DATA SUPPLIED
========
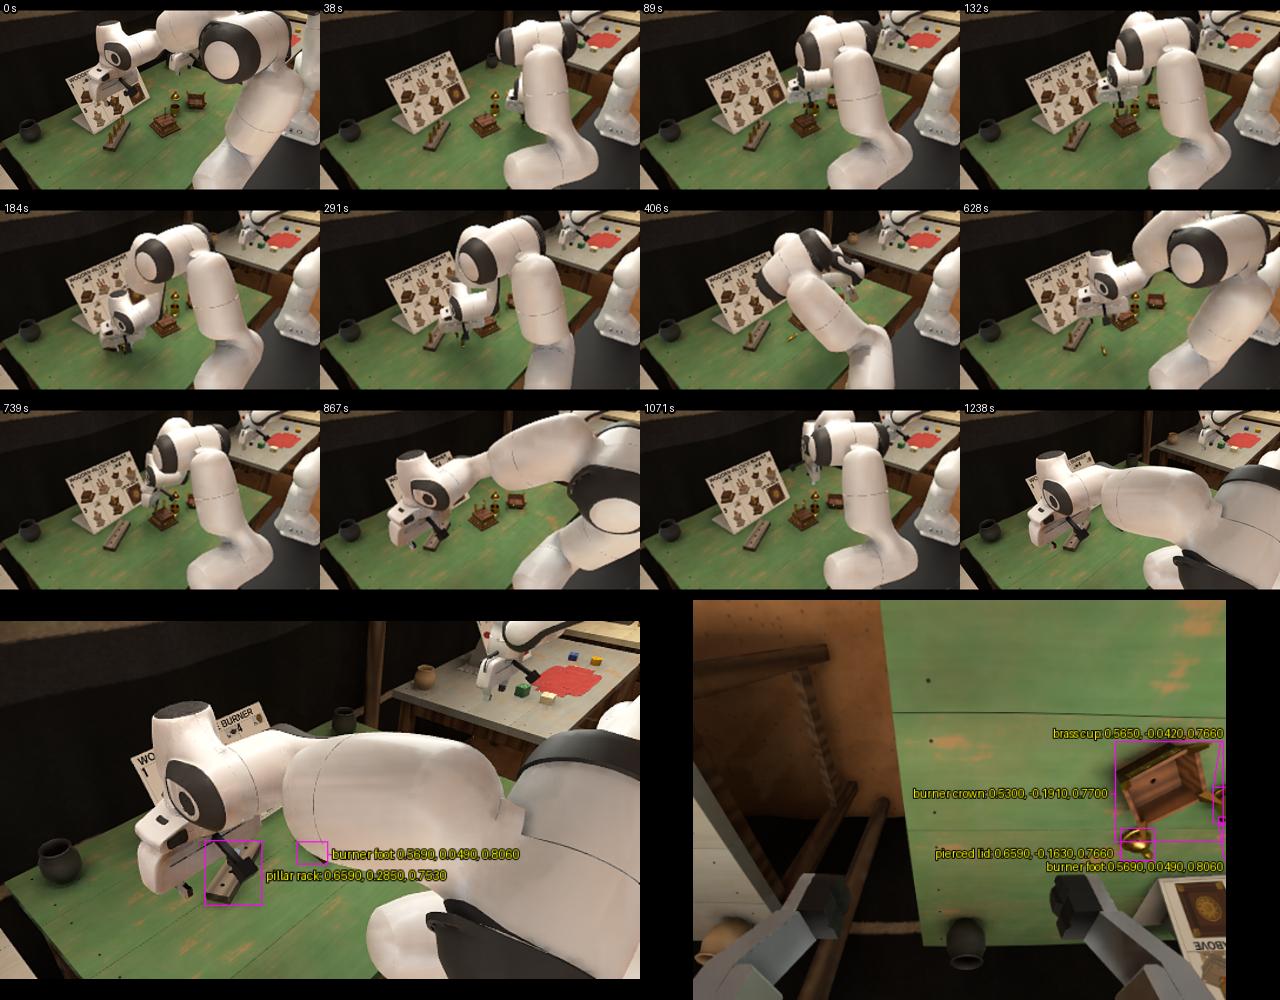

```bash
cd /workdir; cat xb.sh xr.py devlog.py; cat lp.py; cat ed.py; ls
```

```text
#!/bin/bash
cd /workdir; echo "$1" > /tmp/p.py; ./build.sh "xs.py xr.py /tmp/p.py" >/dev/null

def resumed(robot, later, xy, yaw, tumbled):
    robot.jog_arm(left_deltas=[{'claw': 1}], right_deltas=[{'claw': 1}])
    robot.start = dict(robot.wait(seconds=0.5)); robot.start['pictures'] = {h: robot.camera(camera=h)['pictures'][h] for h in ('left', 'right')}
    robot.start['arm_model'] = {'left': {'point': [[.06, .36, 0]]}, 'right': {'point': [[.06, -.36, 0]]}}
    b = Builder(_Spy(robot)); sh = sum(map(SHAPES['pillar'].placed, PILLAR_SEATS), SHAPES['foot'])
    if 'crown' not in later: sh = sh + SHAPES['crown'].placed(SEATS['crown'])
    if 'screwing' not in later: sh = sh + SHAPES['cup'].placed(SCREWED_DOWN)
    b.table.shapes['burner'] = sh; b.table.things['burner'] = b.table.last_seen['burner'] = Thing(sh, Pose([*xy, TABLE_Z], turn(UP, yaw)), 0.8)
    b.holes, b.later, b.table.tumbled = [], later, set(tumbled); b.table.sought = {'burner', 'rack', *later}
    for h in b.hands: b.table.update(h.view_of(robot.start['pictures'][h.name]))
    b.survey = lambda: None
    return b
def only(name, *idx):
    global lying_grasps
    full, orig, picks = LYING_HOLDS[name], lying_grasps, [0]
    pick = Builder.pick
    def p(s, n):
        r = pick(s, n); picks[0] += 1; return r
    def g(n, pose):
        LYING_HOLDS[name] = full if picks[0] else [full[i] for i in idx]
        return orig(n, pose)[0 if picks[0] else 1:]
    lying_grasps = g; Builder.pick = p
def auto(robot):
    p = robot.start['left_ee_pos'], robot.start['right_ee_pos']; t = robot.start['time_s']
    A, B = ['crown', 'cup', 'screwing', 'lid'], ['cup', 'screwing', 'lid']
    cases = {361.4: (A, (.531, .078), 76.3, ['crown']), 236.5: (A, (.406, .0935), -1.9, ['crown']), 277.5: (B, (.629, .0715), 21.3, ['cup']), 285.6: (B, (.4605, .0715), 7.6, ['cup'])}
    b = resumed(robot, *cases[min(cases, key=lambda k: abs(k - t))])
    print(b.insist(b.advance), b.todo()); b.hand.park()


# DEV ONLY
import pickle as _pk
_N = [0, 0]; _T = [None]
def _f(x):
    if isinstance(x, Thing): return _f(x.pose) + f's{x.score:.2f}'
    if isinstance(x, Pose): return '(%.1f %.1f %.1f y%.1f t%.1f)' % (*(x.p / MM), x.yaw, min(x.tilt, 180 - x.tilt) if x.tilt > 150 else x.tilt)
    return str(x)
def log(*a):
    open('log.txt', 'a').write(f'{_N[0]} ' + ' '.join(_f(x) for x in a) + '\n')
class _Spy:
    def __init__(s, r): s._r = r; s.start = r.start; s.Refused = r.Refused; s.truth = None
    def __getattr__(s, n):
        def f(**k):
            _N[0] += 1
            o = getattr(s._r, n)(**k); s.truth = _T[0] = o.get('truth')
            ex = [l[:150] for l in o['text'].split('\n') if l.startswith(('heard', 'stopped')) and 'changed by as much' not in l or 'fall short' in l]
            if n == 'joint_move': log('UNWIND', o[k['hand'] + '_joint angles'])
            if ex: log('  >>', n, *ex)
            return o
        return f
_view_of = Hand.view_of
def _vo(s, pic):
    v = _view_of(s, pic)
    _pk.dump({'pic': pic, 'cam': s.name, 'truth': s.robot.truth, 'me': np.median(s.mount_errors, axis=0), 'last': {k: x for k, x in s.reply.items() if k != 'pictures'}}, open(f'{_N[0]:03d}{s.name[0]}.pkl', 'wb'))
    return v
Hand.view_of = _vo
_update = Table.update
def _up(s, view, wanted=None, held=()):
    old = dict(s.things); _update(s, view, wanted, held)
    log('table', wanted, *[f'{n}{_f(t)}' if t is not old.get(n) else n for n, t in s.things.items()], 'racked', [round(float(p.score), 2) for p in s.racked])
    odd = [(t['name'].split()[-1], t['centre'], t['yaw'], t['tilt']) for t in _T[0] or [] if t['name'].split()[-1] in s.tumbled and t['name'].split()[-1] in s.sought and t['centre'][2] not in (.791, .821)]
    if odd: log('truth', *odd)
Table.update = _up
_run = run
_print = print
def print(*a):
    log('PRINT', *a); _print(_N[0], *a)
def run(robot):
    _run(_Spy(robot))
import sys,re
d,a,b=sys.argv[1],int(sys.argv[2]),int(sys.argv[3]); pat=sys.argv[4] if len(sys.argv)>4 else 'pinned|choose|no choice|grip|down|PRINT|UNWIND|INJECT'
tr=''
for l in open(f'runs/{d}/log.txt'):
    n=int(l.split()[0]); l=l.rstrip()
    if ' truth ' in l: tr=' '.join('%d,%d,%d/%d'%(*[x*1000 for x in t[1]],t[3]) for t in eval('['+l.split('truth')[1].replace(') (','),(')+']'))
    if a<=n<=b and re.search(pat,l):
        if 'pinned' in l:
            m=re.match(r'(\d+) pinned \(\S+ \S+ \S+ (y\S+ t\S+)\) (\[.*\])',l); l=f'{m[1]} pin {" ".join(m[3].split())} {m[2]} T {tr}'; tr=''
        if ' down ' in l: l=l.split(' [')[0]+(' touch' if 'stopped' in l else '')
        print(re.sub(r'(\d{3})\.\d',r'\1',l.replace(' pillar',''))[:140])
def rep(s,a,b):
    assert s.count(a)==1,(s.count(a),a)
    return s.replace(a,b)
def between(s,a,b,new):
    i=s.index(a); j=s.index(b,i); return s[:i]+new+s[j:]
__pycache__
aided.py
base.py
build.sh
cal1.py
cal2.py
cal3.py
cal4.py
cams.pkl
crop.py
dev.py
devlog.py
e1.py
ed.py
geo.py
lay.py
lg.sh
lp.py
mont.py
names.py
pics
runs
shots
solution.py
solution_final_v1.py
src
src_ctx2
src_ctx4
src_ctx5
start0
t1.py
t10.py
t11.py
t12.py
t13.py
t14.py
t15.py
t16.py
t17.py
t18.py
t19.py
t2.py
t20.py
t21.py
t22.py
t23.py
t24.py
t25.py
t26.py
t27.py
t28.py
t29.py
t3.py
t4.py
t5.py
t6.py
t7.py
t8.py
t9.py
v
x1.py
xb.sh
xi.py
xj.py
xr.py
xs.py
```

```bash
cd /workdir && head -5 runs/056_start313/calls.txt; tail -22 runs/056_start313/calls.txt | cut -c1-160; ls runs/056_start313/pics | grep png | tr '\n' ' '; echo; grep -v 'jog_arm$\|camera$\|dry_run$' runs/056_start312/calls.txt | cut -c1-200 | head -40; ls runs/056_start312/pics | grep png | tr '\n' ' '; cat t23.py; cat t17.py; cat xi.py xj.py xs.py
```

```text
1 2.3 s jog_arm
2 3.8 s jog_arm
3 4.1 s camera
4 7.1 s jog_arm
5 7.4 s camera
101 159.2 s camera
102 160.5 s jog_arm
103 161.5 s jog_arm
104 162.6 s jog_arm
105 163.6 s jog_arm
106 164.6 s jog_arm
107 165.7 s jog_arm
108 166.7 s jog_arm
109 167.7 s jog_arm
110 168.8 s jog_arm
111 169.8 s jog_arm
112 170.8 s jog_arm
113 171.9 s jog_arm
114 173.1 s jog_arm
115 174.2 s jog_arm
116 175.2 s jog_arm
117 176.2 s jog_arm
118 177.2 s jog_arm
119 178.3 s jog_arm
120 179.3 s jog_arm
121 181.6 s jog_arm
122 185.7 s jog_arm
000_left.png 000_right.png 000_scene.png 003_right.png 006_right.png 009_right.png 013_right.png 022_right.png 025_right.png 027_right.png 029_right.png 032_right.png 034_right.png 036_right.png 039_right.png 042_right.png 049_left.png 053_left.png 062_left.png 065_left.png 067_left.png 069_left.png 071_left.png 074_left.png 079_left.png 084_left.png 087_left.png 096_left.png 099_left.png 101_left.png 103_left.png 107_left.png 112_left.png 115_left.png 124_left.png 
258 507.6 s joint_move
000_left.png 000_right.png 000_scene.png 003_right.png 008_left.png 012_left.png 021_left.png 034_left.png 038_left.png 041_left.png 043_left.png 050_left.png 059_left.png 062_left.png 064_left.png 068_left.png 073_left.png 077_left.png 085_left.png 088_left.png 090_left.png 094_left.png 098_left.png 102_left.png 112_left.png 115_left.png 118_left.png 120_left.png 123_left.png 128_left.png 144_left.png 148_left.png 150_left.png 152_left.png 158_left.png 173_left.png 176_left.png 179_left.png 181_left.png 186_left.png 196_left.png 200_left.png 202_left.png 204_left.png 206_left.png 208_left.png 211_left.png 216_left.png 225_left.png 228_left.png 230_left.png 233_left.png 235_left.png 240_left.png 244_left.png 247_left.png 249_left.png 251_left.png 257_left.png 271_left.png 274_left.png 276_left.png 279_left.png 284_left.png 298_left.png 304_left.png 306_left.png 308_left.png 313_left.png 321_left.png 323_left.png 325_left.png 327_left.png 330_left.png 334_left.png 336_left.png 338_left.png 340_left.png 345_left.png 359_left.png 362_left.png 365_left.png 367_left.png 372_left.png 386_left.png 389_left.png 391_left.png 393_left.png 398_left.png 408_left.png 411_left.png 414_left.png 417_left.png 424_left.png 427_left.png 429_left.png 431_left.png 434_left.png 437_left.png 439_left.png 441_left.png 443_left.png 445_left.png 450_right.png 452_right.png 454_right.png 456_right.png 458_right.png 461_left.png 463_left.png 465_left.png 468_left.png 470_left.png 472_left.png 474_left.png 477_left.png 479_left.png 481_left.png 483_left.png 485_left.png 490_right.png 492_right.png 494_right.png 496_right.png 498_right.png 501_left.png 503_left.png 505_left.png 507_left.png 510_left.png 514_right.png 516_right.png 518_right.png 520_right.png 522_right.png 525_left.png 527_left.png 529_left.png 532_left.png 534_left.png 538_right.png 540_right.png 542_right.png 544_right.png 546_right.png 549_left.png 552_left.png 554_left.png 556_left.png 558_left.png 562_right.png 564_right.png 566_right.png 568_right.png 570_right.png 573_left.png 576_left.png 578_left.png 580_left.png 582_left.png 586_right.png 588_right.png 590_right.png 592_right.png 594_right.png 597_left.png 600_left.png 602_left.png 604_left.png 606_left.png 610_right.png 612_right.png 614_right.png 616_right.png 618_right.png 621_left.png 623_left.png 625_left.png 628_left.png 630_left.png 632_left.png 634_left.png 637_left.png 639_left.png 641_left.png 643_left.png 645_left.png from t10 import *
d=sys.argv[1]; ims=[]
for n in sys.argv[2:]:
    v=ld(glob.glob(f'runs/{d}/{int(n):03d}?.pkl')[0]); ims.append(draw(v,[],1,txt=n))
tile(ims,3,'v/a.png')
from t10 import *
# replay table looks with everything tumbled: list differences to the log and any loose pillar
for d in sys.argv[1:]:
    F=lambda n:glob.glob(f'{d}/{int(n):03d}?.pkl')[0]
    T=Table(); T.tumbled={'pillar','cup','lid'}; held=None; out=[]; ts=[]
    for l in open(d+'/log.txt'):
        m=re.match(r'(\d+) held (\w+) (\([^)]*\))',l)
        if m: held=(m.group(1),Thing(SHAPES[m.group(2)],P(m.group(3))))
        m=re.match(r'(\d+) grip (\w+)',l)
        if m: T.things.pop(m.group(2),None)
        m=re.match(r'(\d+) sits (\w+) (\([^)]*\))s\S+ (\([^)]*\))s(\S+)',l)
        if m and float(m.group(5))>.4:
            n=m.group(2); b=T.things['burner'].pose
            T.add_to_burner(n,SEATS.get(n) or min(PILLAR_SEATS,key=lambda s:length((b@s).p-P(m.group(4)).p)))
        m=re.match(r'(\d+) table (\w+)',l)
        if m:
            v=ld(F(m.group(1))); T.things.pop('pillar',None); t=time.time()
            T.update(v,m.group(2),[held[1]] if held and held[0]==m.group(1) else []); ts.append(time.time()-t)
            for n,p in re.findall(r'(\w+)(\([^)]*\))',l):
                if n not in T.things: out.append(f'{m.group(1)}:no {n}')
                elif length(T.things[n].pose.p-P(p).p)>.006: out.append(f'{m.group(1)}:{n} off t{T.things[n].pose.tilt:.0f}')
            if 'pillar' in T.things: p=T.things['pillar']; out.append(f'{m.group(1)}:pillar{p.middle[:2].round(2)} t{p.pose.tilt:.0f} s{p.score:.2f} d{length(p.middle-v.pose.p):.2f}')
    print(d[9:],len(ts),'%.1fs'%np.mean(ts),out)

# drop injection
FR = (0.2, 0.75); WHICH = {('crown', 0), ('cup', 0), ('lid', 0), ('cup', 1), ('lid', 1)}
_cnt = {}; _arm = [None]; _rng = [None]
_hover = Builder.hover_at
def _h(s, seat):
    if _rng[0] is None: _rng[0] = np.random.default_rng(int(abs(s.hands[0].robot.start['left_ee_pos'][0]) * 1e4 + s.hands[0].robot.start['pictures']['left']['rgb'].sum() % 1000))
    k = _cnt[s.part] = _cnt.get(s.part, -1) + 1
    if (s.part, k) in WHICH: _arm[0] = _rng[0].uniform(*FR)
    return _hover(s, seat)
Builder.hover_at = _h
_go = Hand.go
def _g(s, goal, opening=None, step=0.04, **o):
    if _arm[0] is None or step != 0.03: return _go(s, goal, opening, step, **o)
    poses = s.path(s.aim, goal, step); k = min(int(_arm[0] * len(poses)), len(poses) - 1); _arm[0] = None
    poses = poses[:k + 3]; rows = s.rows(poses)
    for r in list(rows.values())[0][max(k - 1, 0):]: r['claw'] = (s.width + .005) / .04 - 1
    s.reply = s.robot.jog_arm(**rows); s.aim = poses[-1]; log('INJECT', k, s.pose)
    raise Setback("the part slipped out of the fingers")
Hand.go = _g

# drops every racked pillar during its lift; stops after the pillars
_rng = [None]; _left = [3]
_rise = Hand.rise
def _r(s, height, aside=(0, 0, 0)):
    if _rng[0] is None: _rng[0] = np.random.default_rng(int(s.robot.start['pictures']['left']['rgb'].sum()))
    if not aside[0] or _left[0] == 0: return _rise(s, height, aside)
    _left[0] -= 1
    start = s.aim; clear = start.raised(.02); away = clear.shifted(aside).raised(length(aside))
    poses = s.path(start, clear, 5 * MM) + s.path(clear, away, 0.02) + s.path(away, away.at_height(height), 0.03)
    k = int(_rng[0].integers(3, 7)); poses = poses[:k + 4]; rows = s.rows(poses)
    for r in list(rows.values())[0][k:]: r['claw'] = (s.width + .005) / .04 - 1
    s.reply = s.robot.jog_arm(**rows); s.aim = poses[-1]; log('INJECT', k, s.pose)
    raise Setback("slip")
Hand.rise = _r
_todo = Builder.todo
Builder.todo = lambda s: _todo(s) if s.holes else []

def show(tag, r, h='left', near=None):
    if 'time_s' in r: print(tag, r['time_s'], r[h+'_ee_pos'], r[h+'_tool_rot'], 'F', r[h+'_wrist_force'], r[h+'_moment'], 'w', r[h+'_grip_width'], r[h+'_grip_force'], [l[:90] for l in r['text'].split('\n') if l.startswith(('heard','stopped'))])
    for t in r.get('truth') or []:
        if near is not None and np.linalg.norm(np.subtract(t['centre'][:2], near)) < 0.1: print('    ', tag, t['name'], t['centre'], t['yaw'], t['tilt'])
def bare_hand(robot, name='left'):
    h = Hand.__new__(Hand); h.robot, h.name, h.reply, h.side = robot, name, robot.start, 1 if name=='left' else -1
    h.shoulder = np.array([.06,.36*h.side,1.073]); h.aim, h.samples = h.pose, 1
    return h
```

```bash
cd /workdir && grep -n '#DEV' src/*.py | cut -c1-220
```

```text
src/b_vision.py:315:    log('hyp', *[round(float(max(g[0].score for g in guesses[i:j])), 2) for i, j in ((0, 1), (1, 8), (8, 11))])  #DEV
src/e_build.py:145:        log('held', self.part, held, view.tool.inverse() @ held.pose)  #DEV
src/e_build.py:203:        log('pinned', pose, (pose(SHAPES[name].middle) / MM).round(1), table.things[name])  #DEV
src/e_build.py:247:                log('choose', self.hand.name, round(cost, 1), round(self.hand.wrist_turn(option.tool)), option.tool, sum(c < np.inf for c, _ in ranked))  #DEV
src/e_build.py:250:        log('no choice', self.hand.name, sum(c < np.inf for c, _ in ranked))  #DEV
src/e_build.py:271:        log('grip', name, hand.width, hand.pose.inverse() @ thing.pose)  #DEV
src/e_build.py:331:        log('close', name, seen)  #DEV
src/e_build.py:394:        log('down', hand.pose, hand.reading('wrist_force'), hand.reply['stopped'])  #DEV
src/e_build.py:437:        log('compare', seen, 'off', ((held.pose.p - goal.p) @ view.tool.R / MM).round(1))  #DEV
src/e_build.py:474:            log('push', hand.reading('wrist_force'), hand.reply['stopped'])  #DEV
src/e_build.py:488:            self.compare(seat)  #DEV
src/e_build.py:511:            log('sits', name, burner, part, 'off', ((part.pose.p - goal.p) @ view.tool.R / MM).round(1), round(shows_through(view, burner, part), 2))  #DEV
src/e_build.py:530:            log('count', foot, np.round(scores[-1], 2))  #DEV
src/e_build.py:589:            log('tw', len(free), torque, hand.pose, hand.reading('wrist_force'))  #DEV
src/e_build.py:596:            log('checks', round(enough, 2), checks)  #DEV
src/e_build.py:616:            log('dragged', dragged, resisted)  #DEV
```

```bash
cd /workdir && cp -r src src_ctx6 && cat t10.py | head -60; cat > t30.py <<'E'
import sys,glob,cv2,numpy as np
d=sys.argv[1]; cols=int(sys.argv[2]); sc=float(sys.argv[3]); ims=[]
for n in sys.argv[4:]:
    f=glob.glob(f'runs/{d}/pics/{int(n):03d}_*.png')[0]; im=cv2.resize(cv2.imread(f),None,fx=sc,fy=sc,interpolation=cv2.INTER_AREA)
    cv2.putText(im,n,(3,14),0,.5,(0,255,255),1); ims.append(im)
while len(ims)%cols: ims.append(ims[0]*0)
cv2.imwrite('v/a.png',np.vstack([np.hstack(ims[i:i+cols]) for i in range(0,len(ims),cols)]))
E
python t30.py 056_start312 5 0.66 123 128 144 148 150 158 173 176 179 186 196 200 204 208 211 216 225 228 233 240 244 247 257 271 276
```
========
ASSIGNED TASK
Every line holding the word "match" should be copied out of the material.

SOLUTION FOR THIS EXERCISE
            m=re.match(r'(\d+) pinned \(\S+ \S+ \S+ (y\S+ t\S+)\) (\[.*\])',l); l=f'{m[1]} pin {" ".join(m[3].split())} {m[2]} T {tr}'; tr=''
        m=re.match(r'(\d+) held (\w+) (\([^)]*\))',l)
        m=re.match(r'(\d+) grip (\w+)',l)
        m=re.match(r'(\d+) sits (\w+) (\([^)]*\))s\S+ (\([^)]*\))s(\S+)',l)
        m=re.match(r'(\d+) table (\w+)',l)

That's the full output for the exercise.